Monday, December 10, 2012

A TROPICAL FRAGRANCE FOR WINTER


As if I didn’t already have enough to do, I was lured by the siren song of Lyn Ayre’s Tropical Challenge, a blog event in which perfumers are invited to make an all-natural tropical fragrance using no more than “17 ingredients”. I’m always up for a challenge, and little did I know how much of a challenge it would be to make an all-natural perfume using only 17 ingredients. It seems like a lot until you start adding things.

I wanted to avoid all the clichés of piña coladas, mojitos and coconut-scented suntan oil, even though Lyn’s post instructs us to use fruit tinctures, so decided to go for a dark, night-time tropical instead of a sunny day on the beach. It was also an excuse to buy some jasmine, tuberose, and orange-blossom absolutes that I’d been lusting after, as well as a whole array of freeze-dried fruits to experiment with.

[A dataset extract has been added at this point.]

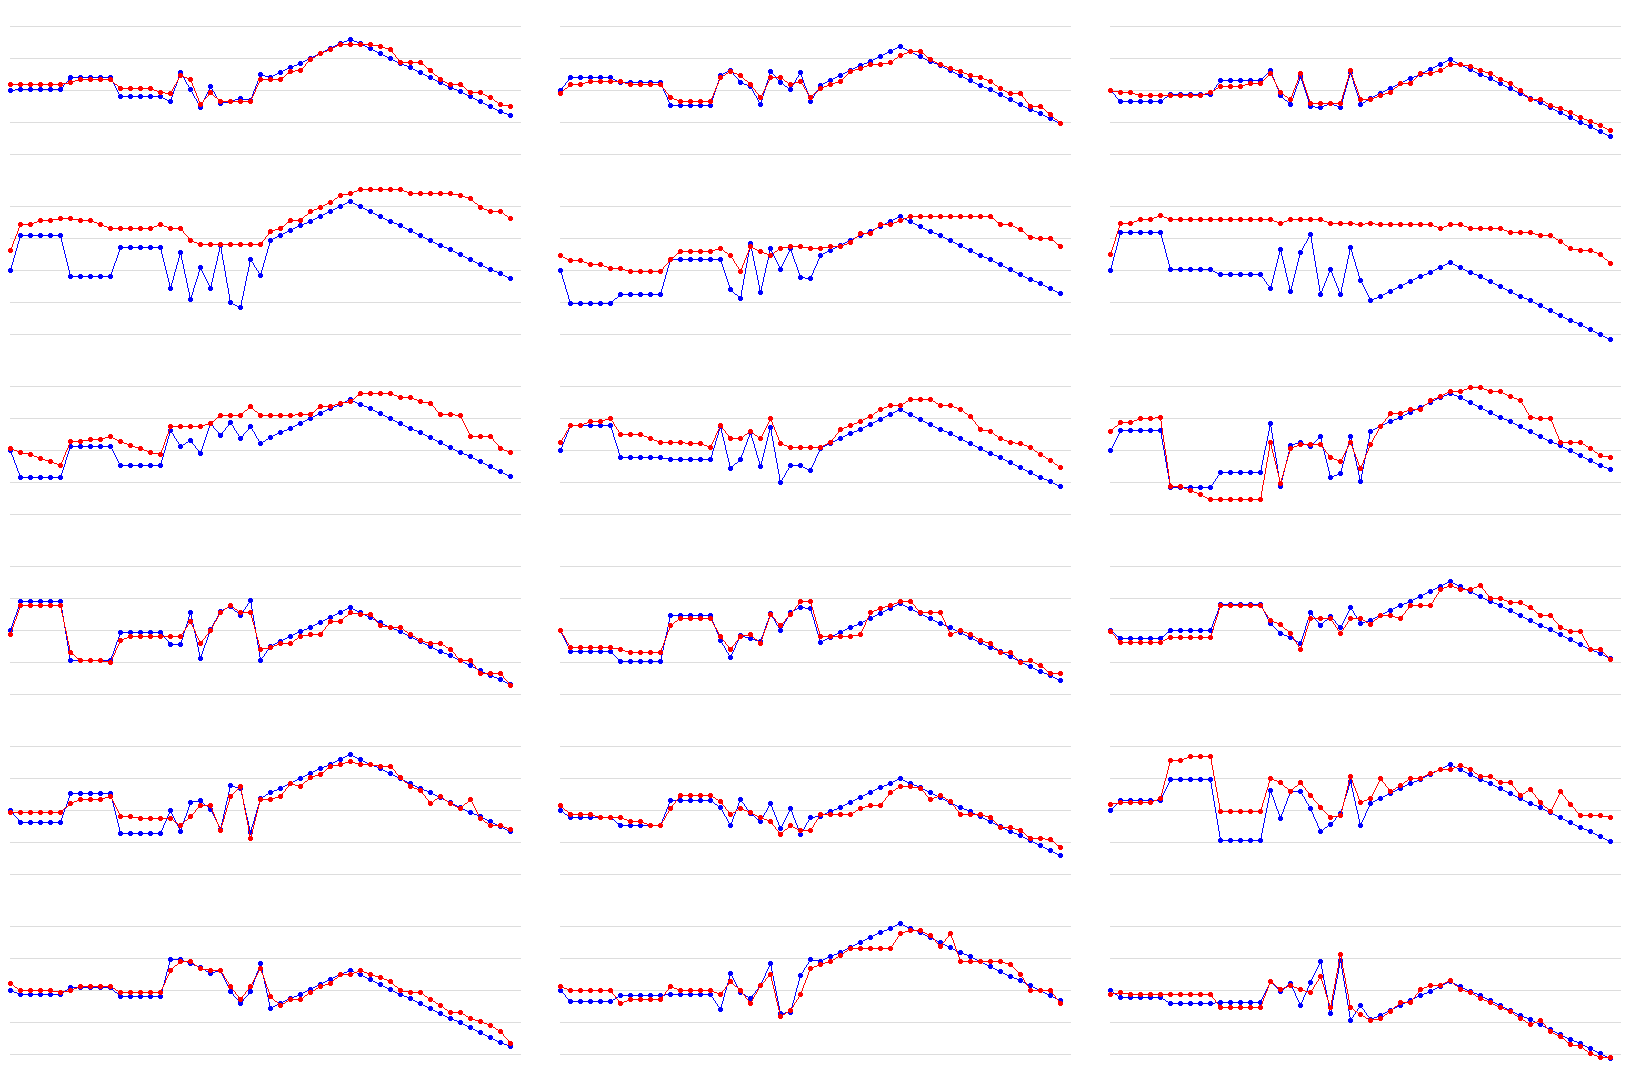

My freeze-dried mango tincture has developed nicely, and I’m sure I’ll use that. In the meantime, I’m waiting for some other more exotic freeze-dried fruits to arrive. What I’m not so sure about is where the whole thing will end up. I put together a base of New Caledonian sandalwood absolute, benzoin, ambergris tincture, Bourbon vanilla and hyraceum tincture, and that works pretty well despite my nagging thoughts that it would be improved by tweaking with a whole array of synthetics that I could add if it were not for the “all-natural” and “17-ingredients” restrictions. The heart so far consists of jasmine, tuberose, and osmanthus absolutes, and magnolia flower essential oil. It’s strong and it’s indolic, with all the nuances of blooming and rotting tropical vegetation, which was more or less what I had in mind. Michael reacted badly to it both times I tested it, saying it smells like “an old lady’s perfume”. I don’t know whether this is a good or bad sign, but it does tell me that the mix has excellent sillage and that the fruit and other lighter notes will help balance it in the end.

Whatever it turns out to be, I’ve decided to call it “Tropic of Capricorn” in honor of the theme and the astrological season when it was created. I’m sure Henry Miller wouldn’t mind. In fact, he wrote, “I wanted something purely terrestrial and absolutely divested of idea. … I wanted the dark fecundity of nature, the deep well of the womb, silence, or else the lapping of the black waters of death. …To be of night so frighteningly silent, so utterly incomprehensible and eloquent at the same time. Never more to speak or to listen or to think.” In fact, this passage somewhat expresses what I’m trying to do in this perfume – create an aura of tropical night redolent with the scent of exuberant, blooming life, quick death, and the rebirth that springs out just as quickly from the dead flowers, something sensed at a level that is below conscious thought. 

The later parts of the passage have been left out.